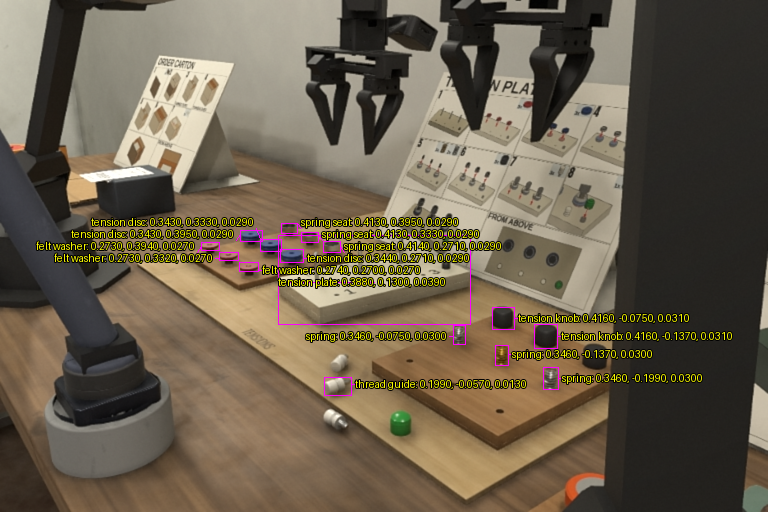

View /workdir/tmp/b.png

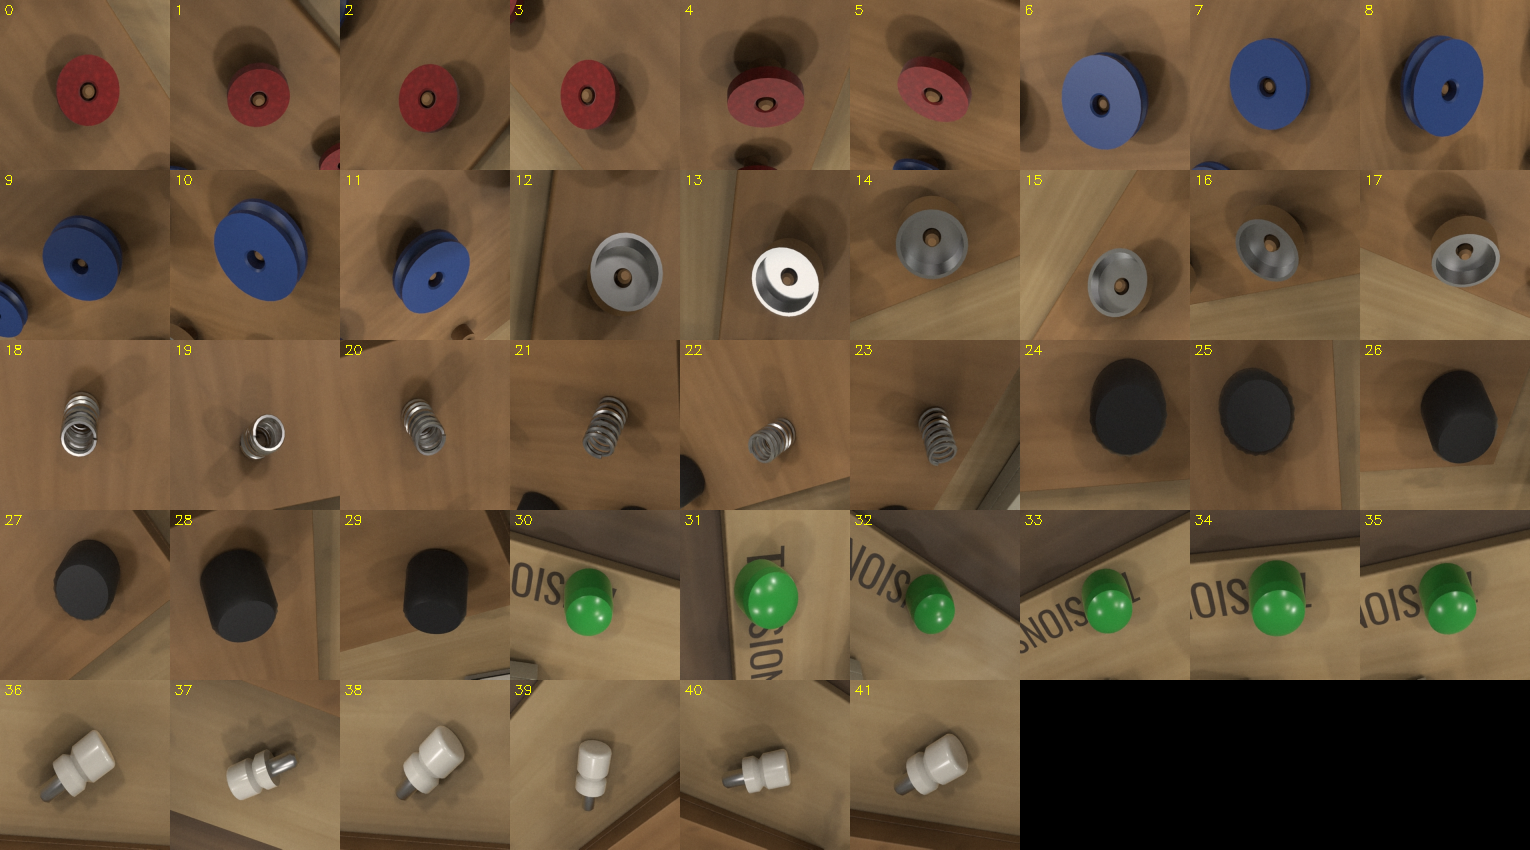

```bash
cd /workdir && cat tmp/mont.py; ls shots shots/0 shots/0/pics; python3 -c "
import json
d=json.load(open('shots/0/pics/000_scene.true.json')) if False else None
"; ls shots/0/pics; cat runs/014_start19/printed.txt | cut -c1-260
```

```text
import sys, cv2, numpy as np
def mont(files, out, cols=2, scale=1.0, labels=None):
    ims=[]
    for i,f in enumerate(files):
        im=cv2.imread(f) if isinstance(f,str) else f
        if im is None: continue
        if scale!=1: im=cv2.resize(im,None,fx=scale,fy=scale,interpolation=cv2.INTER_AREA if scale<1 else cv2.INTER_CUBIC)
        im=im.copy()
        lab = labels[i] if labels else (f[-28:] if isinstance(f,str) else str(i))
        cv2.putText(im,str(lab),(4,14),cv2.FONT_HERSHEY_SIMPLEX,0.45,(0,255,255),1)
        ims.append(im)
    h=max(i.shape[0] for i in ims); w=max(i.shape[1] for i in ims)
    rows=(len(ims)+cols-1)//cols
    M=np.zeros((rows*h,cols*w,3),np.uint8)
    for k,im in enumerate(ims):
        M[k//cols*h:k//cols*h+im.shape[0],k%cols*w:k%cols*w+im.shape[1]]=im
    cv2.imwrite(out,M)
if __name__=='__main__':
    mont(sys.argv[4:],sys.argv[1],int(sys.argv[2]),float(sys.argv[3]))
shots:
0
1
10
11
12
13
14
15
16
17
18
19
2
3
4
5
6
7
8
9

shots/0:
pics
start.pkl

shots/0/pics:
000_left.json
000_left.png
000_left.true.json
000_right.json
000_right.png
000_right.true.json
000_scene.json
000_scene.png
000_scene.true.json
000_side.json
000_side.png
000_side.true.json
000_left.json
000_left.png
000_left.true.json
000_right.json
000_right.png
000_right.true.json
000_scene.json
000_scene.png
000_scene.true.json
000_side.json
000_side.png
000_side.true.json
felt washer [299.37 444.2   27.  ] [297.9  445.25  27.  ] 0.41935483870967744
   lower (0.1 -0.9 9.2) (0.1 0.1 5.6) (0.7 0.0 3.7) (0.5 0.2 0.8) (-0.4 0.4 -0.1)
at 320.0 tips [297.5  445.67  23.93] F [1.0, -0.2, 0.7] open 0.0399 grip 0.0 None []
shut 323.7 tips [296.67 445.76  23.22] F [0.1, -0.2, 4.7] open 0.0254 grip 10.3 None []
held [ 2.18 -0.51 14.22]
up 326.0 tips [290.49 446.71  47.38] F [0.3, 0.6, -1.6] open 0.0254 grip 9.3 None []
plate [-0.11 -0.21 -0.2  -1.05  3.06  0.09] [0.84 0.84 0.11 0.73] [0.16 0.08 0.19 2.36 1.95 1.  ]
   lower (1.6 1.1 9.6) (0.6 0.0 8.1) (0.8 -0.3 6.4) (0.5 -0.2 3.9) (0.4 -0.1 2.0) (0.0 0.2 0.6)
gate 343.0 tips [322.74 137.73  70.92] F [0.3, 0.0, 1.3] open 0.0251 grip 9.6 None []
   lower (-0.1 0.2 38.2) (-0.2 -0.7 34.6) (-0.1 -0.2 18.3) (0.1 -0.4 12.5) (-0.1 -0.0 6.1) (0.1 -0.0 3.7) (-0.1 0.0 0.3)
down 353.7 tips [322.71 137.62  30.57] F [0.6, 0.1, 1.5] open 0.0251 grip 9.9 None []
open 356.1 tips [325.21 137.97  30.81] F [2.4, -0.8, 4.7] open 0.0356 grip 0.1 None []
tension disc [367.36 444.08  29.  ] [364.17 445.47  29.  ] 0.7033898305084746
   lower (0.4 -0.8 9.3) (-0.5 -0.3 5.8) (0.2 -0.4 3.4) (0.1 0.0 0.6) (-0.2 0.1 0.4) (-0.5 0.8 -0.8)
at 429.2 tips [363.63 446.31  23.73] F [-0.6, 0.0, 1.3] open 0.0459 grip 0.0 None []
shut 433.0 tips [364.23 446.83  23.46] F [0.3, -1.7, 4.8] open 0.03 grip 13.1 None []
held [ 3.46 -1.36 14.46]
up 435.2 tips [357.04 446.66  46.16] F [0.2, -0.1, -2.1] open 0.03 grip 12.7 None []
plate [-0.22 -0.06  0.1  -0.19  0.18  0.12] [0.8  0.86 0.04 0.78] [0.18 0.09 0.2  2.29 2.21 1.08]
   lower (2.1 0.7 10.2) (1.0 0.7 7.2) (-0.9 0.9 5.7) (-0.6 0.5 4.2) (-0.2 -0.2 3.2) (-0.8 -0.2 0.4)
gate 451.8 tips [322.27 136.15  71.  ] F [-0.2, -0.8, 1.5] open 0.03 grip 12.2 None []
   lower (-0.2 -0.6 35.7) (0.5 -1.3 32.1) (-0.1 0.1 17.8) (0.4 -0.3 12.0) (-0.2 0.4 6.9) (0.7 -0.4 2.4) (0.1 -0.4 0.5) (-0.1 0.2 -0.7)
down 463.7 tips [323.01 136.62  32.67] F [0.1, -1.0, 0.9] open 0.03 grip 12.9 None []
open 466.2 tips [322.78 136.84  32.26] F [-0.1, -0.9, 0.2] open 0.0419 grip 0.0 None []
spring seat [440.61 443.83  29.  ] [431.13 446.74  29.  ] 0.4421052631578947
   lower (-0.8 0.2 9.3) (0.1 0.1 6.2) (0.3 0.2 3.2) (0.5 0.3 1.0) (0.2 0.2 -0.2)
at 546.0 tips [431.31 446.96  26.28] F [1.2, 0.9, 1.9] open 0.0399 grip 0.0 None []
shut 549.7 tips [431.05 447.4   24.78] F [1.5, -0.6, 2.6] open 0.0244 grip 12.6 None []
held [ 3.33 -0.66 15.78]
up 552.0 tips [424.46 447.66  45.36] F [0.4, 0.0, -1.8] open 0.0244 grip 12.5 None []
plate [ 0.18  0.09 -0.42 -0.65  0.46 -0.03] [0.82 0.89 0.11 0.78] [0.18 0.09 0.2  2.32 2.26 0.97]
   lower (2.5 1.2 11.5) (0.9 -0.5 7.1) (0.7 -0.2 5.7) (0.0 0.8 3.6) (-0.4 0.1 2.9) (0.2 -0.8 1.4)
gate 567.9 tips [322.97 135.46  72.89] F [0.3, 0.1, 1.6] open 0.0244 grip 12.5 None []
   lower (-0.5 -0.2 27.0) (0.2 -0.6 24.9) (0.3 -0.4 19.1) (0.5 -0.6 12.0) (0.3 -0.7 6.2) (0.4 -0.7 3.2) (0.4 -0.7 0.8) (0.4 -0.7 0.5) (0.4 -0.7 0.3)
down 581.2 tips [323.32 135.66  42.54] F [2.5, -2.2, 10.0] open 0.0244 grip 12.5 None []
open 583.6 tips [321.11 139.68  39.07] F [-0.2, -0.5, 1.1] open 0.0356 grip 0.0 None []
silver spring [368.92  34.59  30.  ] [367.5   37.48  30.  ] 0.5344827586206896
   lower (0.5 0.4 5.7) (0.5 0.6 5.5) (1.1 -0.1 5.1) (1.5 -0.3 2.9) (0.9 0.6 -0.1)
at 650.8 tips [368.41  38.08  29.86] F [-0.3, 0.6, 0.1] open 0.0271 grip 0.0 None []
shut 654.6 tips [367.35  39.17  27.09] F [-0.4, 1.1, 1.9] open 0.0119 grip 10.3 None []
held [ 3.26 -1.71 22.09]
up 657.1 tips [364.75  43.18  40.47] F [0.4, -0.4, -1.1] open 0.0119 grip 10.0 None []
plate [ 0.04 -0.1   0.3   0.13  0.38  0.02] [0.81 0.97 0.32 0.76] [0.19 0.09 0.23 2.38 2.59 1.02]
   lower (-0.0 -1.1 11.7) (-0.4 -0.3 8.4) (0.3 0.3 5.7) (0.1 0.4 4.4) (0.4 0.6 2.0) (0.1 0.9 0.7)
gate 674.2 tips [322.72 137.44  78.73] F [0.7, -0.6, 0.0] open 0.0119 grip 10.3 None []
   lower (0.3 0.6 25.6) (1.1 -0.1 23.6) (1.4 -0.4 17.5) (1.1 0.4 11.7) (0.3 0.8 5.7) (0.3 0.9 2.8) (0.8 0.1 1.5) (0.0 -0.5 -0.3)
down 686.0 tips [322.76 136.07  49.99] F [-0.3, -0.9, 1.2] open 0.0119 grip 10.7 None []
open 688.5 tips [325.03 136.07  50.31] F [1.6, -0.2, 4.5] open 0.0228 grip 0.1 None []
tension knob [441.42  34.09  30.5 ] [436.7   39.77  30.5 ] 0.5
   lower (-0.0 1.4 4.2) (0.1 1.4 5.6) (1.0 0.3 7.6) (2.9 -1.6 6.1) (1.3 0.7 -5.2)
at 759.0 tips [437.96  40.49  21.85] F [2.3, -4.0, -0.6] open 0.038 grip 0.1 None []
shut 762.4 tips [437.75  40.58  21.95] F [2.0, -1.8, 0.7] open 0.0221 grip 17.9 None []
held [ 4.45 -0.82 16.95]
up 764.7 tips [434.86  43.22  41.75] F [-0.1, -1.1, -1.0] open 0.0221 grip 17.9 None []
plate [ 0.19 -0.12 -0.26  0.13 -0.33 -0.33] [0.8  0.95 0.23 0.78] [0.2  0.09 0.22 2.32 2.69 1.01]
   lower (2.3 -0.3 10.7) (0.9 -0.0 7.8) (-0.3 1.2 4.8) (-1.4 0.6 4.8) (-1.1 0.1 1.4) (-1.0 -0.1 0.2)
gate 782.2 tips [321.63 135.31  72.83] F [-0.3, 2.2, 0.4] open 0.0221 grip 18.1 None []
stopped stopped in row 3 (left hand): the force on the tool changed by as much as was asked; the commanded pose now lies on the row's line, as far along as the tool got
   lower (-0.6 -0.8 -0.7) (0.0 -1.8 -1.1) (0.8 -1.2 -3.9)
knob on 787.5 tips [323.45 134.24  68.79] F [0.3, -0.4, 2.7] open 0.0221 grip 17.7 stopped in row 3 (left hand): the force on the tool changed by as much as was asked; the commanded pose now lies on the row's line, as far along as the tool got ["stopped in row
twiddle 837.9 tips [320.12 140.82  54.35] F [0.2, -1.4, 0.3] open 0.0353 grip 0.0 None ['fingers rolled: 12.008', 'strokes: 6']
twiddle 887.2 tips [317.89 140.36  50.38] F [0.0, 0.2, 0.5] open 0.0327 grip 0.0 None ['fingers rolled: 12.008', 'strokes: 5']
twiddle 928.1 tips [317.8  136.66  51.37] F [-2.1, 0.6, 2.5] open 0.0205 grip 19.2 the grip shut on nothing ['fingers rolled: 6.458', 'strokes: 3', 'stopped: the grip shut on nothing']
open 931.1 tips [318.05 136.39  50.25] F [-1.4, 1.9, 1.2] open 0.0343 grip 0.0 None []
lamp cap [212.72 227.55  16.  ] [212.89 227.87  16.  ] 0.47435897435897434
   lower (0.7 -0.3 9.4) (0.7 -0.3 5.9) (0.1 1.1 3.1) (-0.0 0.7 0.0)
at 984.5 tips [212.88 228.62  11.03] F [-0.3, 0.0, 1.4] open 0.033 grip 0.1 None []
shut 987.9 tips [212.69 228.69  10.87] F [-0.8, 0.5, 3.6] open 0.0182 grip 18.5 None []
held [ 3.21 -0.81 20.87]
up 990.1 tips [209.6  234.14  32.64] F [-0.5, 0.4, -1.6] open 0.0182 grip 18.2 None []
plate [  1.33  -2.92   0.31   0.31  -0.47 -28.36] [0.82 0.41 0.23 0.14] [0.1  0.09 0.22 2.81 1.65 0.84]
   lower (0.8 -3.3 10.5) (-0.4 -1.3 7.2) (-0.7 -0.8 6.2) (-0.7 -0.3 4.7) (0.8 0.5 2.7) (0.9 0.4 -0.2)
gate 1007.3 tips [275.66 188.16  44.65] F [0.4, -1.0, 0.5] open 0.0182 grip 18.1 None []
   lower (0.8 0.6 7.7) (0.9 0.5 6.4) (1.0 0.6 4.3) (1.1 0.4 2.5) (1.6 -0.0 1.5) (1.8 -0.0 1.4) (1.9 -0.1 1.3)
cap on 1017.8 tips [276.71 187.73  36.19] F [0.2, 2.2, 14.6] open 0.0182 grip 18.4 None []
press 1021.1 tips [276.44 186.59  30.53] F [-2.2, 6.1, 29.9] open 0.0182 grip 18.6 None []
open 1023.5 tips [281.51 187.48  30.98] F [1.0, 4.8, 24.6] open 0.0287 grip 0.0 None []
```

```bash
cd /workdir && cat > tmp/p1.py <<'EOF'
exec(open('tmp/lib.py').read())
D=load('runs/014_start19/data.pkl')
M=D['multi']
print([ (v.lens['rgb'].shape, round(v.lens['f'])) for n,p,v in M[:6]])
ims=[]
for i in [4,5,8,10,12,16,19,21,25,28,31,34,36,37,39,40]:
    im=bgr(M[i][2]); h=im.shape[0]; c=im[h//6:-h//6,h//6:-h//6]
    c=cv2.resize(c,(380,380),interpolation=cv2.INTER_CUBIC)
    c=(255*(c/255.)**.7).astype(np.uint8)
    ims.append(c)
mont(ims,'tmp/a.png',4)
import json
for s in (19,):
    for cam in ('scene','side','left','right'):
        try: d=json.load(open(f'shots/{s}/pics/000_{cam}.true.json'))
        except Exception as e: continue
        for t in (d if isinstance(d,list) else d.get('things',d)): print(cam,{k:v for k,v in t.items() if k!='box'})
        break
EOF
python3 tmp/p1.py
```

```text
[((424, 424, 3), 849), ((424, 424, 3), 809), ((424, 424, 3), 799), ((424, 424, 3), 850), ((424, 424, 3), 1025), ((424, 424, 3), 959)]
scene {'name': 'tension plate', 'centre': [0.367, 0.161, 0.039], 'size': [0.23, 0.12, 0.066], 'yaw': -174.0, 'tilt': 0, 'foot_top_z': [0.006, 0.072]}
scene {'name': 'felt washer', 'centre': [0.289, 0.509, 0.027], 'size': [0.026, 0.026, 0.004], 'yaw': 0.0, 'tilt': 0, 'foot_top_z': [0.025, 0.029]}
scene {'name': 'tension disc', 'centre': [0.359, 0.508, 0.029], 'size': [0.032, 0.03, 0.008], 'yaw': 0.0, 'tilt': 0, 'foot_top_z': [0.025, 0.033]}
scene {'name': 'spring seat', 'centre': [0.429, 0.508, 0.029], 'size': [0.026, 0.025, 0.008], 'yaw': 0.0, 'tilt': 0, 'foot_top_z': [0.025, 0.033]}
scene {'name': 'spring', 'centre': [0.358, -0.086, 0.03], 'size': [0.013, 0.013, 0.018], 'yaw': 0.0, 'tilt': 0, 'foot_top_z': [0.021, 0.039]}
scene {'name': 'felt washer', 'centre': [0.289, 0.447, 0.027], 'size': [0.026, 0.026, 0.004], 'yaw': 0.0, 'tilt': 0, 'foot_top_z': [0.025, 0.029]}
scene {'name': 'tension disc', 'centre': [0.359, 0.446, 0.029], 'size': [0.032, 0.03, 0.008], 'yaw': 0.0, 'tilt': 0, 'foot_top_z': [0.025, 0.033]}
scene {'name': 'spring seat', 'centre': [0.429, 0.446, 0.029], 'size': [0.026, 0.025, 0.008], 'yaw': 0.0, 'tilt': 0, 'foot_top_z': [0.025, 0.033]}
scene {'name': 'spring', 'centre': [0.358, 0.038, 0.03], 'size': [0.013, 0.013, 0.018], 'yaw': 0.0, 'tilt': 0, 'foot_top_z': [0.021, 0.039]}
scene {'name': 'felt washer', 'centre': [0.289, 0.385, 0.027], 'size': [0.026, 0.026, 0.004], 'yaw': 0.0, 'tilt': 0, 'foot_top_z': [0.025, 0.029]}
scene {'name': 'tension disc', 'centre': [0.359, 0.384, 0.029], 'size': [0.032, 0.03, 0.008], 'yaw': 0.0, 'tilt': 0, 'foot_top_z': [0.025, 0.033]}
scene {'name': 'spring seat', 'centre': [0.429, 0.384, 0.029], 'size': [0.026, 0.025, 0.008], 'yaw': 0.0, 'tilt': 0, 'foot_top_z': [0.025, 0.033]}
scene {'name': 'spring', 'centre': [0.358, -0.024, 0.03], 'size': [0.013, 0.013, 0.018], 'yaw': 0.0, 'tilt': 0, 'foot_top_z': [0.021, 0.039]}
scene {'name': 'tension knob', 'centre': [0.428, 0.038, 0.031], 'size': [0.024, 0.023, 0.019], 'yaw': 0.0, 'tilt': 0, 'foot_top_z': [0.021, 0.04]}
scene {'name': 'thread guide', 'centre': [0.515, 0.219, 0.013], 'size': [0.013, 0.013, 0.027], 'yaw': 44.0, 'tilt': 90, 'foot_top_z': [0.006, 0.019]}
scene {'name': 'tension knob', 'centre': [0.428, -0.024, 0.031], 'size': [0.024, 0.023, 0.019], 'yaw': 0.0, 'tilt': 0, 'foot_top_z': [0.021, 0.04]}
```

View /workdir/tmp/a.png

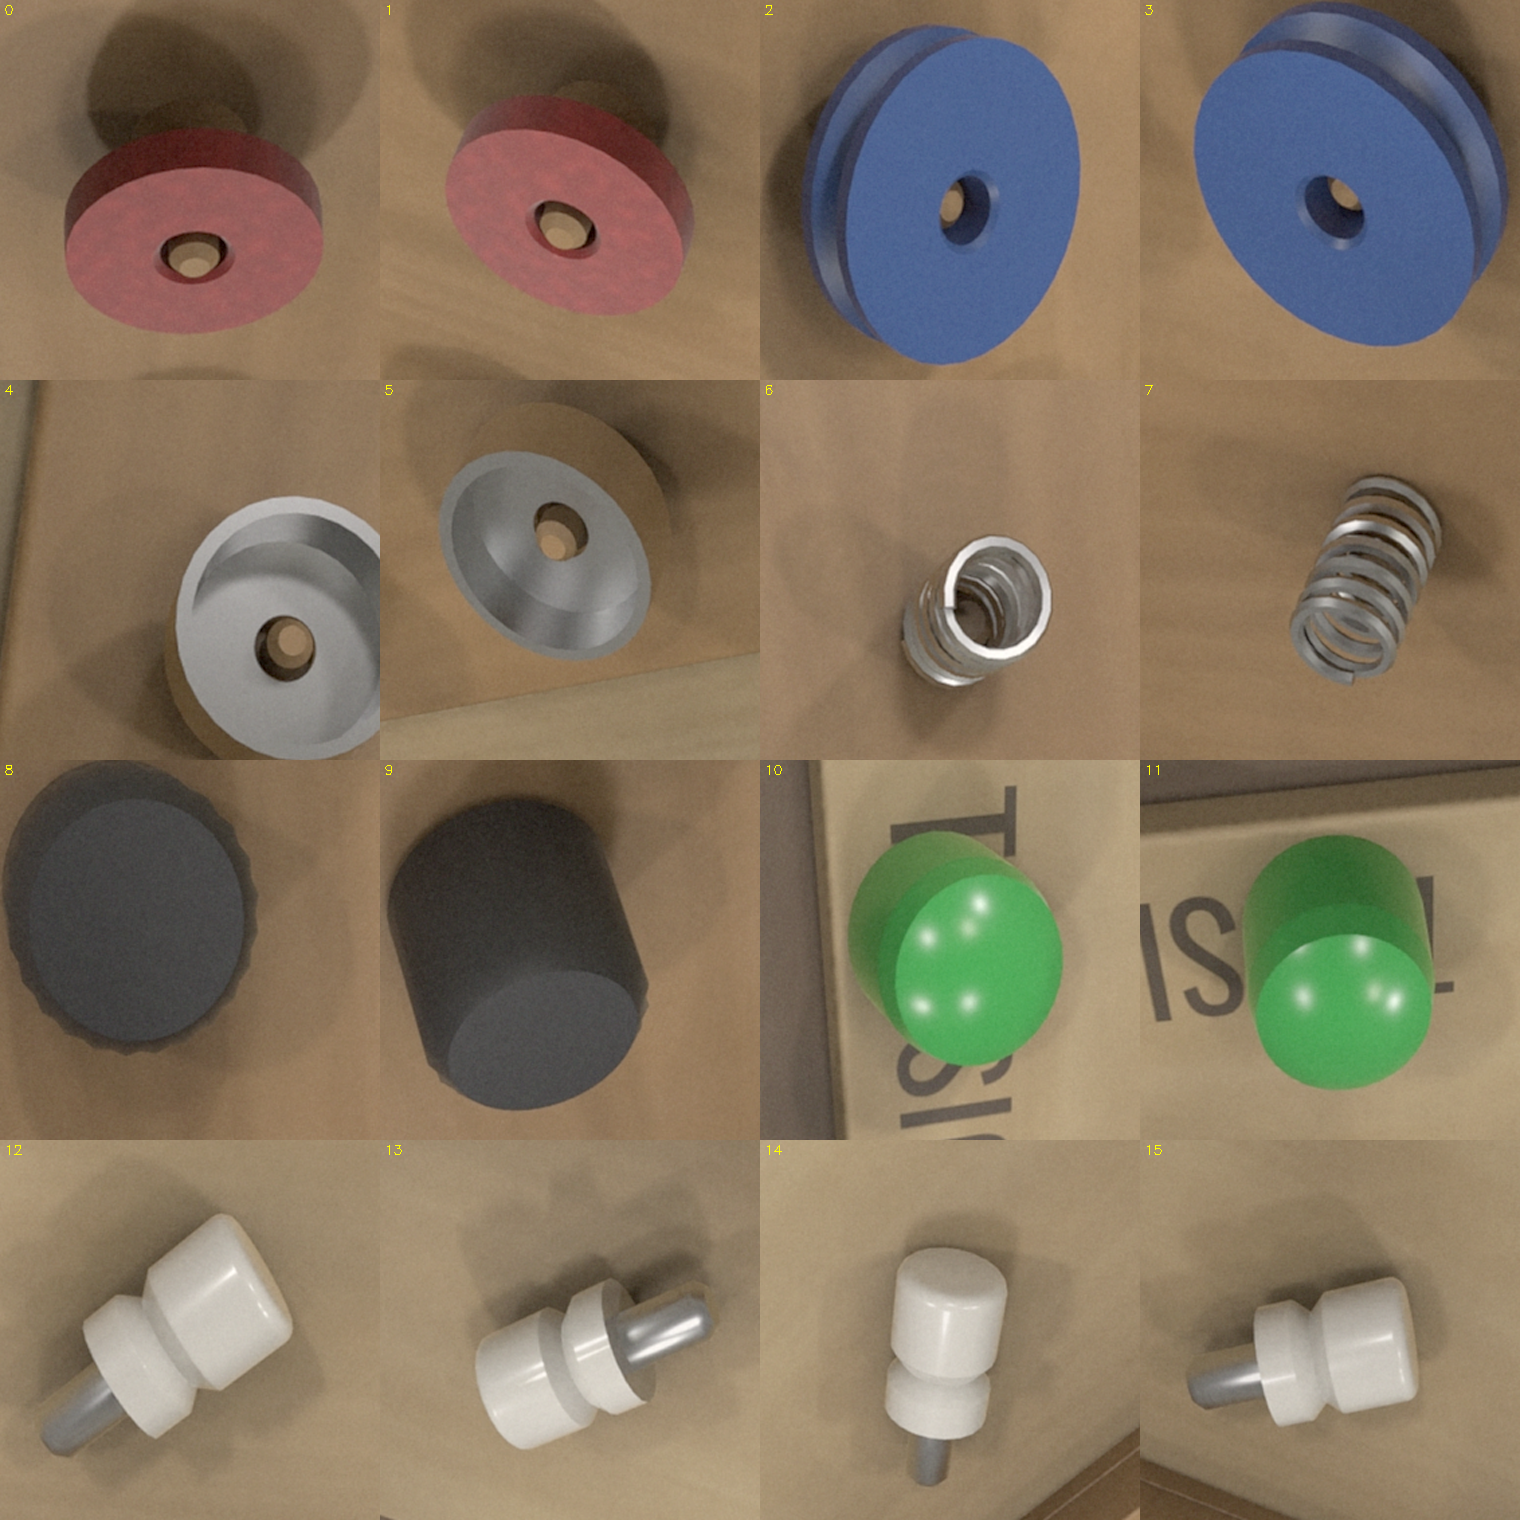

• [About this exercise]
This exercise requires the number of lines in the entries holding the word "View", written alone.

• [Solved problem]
2